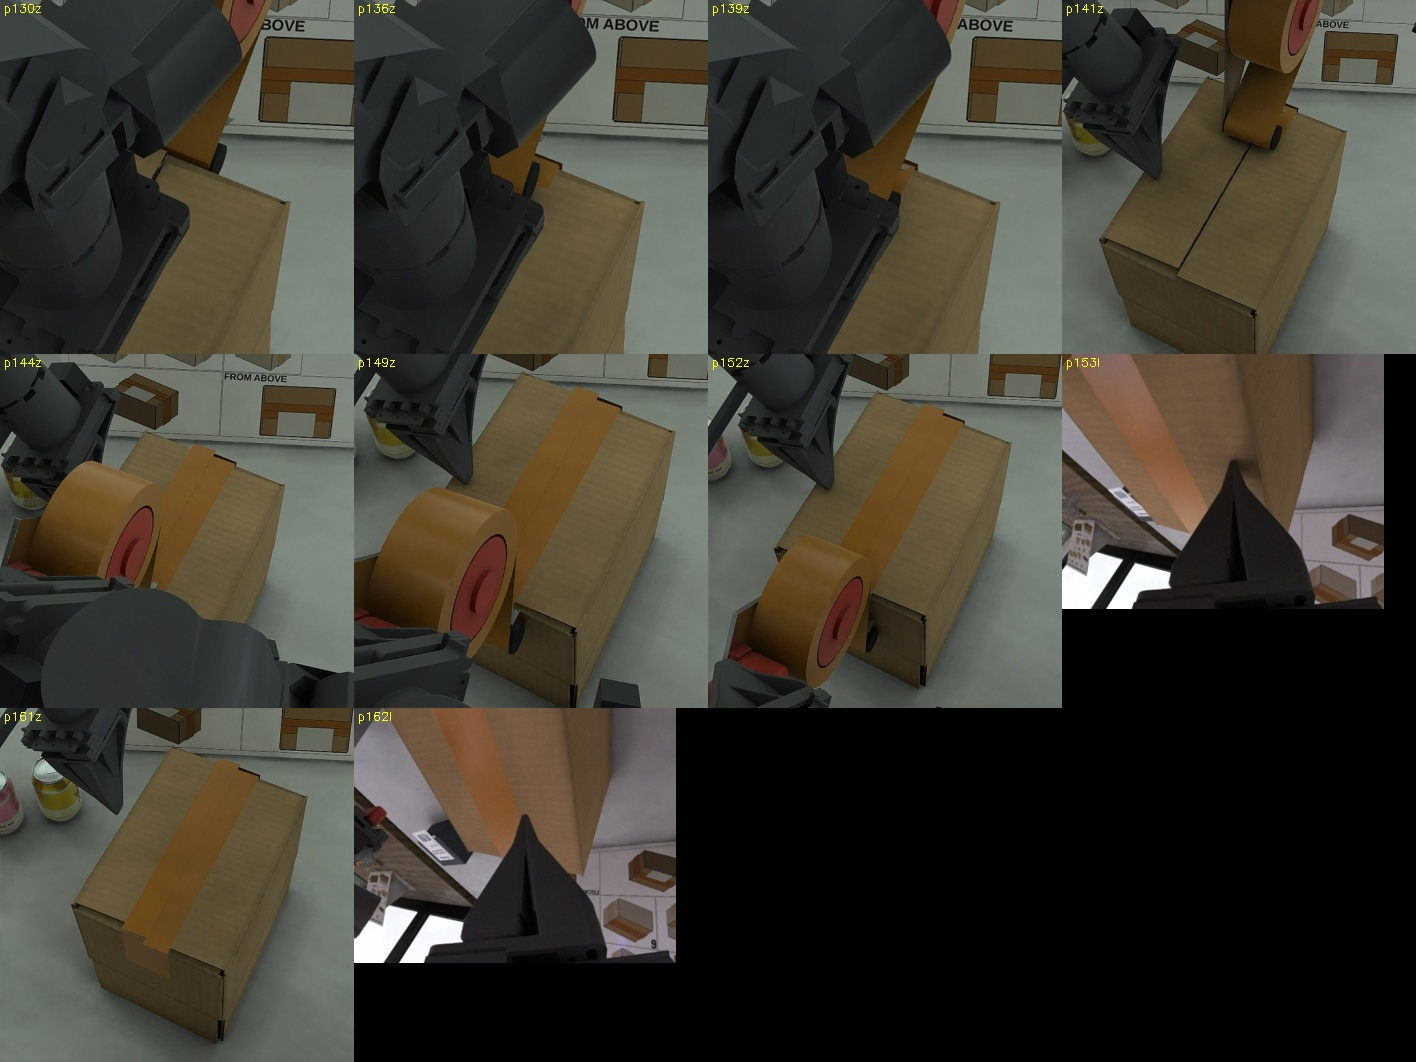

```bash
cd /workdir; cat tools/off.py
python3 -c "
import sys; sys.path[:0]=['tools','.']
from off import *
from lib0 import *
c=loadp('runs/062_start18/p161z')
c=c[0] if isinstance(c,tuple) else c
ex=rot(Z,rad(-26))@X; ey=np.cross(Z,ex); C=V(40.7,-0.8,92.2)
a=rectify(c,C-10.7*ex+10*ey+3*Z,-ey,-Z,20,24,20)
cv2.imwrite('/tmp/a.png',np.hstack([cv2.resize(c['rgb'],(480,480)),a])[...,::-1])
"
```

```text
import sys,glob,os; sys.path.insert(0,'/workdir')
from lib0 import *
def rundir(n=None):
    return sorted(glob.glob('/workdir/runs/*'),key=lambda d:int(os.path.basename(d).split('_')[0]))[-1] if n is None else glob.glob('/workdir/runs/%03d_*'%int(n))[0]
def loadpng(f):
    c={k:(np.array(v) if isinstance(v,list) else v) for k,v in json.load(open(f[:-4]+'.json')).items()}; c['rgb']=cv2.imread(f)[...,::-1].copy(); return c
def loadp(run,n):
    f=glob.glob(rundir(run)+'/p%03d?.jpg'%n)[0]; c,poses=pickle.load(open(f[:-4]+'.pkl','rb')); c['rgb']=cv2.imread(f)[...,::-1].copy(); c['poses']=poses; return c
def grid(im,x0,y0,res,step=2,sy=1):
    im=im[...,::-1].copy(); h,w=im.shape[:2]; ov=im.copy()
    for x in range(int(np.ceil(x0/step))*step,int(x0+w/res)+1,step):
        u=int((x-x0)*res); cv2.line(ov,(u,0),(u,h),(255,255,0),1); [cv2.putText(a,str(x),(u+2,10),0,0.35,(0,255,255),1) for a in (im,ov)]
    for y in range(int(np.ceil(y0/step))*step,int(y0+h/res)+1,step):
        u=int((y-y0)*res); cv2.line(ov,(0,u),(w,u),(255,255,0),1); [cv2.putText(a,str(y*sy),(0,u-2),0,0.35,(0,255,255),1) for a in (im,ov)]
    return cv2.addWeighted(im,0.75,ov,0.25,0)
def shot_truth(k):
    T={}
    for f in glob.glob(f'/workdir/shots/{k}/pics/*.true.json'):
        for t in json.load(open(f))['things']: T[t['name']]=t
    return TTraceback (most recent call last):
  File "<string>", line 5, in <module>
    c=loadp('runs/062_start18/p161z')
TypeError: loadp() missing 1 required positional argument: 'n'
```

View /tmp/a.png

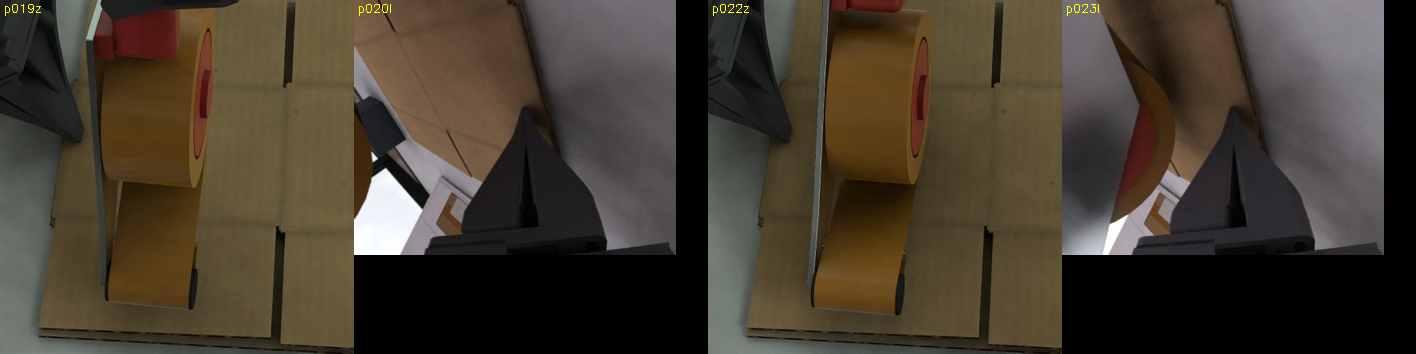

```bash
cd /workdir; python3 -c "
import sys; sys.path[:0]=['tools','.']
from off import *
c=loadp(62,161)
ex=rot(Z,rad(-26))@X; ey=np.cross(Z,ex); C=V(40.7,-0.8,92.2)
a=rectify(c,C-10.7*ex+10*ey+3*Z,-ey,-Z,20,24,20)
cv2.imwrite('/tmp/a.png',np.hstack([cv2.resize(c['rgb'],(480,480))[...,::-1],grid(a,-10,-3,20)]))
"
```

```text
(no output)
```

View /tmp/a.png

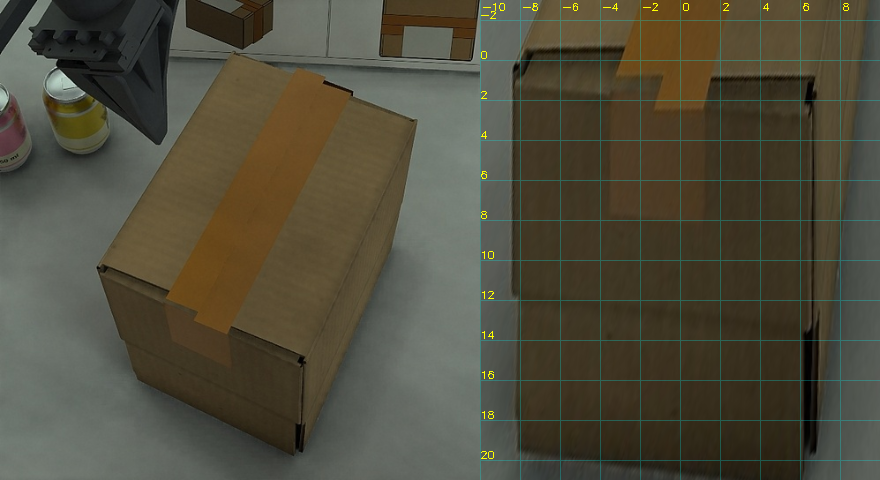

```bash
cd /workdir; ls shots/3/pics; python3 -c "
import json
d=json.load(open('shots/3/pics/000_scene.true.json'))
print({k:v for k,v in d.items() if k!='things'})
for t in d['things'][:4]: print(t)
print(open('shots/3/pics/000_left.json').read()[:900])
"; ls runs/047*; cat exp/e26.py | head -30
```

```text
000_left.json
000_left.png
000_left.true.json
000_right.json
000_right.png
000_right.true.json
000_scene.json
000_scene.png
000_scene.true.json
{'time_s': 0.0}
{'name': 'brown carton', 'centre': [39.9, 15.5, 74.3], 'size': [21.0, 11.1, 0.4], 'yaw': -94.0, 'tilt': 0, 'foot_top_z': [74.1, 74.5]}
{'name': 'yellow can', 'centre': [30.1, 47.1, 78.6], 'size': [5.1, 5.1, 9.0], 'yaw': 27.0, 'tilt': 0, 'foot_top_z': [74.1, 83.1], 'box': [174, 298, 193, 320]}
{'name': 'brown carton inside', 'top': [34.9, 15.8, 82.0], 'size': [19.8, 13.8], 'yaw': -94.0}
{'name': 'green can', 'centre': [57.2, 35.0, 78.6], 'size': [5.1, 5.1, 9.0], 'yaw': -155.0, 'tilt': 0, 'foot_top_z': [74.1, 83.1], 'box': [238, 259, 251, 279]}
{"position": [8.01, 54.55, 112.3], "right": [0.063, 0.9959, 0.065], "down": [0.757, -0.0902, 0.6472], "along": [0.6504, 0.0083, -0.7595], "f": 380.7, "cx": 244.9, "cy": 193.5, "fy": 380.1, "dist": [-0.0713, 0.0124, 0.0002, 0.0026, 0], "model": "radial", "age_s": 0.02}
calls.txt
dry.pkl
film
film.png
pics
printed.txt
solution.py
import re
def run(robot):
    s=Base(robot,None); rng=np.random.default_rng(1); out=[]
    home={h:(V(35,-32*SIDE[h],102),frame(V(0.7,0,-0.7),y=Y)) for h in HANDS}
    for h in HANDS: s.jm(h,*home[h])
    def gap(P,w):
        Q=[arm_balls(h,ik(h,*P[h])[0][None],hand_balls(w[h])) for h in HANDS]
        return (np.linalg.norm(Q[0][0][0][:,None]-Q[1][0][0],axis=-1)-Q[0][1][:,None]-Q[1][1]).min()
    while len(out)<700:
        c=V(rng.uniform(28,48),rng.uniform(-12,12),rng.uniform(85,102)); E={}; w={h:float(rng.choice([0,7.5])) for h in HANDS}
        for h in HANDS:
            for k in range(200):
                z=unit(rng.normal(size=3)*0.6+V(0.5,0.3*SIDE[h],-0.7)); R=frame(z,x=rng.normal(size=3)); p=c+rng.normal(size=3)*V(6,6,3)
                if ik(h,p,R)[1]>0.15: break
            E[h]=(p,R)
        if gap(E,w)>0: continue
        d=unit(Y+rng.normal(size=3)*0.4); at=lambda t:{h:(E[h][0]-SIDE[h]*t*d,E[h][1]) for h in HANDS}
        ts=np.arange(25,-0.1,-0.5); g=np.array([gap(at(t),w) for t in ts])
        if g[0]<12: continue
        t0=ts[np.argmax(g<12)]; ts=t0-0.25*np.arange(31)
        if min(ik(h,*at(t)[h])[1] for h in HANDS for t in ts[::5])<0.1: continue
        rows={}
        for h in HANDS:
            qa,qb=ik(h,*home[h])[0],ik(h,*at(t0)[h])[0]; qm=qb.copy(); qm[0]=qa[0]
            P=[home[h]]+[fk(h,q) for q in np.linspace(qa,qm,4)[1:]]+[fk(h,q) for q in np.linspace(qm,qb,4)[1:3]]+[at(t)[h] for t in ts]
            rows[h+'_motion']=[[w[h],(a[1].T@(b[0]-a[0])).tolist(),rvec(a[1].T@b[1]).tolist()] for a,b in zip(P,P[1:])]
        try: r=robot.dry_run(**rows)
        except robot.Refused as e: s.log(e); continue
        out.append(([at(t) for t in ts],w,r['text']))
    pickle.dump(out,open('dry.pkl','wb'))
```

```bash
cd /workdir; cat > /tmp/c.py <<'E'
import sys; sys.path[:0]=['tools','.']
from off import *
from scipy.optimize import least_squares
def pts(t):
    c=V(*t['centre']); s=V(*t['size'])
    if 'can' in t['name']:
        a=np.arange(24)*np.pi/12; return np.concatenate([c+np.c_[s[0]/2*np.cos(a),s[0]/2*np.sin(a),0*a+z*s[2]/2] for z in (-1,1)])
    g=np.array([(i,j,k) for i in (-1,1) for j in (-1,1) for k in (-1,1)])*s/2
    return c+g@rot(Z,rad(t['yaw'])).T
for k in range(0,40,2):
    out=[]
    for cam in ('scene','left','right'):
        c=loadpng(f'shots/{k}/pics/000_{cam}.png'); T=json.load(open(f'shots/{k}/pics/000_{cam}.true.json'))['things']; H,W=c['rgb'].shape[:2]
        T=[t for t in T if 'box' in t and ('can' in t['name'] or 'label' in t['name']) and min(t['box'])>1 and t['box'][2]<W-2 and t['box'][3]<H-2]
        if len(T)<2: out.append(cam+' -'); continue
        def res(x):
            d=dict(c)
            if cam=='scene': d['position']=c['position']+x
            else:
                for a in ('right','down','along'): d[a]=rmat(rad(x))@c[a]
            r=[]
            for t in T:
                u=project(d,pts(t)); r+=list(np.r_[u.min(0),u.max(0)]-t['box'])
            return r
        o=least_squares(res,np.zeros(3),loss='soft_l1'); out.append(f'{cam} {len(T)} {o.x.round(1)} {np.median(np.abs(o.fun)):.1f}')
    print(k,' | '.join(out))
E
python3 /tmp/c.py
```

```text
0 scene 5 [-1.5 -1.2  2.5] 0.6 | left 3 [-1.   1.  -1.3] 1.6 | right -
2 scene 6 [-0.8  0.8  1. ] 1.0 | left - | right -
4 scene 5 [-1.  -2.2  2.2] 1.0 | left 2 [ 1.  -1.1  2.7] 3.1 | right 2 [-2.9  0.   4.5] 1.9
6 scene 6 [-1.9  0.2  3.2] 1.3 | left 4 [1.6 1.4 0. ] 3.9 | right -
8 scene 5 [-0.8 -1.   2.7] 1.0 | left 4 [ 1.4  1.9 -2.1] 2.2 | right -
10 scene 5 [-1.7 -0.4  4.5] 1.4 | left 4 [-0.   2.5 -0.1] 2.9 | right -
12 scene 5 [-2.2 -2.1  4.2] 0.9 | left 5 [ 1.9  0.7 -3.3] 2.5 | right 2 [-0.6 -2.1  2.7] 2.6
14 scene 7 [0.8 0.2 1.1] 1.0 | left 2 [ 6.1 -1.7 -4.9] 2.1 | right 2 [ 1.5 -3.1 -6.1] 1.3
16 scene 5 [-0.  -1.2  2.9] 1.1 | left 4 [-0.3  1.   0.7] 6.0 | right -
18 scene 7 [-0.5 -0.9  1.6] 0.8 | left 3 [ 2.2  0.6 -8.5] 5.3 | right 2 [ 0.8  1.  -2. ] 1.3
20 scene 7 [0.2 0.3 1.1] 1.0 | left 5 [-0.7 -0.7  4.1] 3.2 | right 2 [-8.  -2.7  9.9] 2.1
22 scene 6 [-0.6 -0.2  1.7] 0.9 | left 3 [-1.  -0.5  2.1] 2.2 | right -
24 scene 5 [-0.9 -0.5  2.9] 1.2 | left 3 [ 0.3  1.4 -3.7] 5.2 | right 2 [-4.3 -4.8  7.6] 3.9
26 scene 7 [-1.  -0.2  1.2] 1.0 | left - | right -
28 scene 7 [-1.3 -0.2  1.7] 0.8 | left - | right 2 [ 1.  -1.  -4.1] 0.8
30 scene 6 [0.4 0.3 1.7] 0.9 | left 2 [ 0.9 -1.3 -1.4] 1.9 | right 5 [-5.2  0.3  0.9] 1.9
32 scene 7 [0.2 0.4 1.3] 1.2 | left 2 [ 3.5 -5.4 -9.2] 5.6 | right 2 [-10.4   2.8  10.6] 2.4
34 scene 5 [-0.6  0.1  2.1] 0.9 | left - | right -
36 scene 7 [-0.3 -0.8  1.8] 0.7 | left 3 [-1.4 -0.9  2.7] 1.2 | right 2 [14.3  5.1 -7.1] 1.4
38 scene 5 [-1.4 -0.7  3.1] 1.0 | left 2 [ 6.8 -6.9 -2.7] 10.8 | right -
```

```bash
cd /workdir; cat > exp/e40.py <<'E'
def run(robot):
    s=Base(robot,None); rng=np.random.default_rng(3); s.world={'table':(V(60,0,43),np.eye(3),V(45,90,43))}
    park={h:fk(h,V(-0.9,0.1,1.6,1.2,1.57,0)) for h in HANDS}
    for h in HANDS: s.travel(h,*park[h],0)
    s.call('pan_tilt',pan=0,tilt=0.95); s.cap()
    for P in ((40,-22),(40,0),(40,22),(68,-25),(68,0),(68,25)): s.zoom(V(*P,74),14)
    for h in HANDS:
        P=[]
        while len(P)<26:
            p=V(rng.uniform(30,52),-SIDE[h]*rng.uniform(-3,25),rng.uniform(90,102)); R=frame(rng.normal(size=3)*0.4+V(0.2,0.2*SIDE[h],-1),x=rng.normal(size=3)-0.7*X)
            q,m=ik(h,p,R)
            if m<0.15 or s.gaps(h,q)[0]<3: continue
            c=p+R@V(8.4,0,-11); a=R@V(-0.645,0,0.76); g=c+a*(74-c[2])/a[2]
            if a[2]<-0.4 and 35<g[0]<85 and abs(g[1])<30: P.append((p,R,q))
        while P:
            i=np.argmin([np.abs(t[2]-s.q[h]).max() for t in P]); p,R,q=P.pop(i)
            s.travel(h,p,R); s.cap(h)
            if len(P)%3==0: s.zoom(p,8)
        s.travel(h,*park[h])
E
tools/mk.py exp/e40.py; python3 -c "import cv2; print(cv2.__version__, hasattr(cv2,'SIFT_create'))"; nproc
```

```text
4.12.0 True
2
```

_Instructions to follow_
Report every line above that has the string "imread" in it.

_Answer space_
    c={k:(np.array(v) if isinstance(v,list) else v) for k,v in json.load(open(f[:-4]+'.json')).items()}; c['rgb']=cv2.imread(f)[...,::-1].copy(); return c
    f=glob.glob(rundir(run)+'/p%03d?.jpg'%n)[0]; c,poses=pickle.load(open(f[:-4]+'.pkl','rb')); c['rgb']=cv2.imread(f)[...,::-1].copy(); c['poses']=poses; return c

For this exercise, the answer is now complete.